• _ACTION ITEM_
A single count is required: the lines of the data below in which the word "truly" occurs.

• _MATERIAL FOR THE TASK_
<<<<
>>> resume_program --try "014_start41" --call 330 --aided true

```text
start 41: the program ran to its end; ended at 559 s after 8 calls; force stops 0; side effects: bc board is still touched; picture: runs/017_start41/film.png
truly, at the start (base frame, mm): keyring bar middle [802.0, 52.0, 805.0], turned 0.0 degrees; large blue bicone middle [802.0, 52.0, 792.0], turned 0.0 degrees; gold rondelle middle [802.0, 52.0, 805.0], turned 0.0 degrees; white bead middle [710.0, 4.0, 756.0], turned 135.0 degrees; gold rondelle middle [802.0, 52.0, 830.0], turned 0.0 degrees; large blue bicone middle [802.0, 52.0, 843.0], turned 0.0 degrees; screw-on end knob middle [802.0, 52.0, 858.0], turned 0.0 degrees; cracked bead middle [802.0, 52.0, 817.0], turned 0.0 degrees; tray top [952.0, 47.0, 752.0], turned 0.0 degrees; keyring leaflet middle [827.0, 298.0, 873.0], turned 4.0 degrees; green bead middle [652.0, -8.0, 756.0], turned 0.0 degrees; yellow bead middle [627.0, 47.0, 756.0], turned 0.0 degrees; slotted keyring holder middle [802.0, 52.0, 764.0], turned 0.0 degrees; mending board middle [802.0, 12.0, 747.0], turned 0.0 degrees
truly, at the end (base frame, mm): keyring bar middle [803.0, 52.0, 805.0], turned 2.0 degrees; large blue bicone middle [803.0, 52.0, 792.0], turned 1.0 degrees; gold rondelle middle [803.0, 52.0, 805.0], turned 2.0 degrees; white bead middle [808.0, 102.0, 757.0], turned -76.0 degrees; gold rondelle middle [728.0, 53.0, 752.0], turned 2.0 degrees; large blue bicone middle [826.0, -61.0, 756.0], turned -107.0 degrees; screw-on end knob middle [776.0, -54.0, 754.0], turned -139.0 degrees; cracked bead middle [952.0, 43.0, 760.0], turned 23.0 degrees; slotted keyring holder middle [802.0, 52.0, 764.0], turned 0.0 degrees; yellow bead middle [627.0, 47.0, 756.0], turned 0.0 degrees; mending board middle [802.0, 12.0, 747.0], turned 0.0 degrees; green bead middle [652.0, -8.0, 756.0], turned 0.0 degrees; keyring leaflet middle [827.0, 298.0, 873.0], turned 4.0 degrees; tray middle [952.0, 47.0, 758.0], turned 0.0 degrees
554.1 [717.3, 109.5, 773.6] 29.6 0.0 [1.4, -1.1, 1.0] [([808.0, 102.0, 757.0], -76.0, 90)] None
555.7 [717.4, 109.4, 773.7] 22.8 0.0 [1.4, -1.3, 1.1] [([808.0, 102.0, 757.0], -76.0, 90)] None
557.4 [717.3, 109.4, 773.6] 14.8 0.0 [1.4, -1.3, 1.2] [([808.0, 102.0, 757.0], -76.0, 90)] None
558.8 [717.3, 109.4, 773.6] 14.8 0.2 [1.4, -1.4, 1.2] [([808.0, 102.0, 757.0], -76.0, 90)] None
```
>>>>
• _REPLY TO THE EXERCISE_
2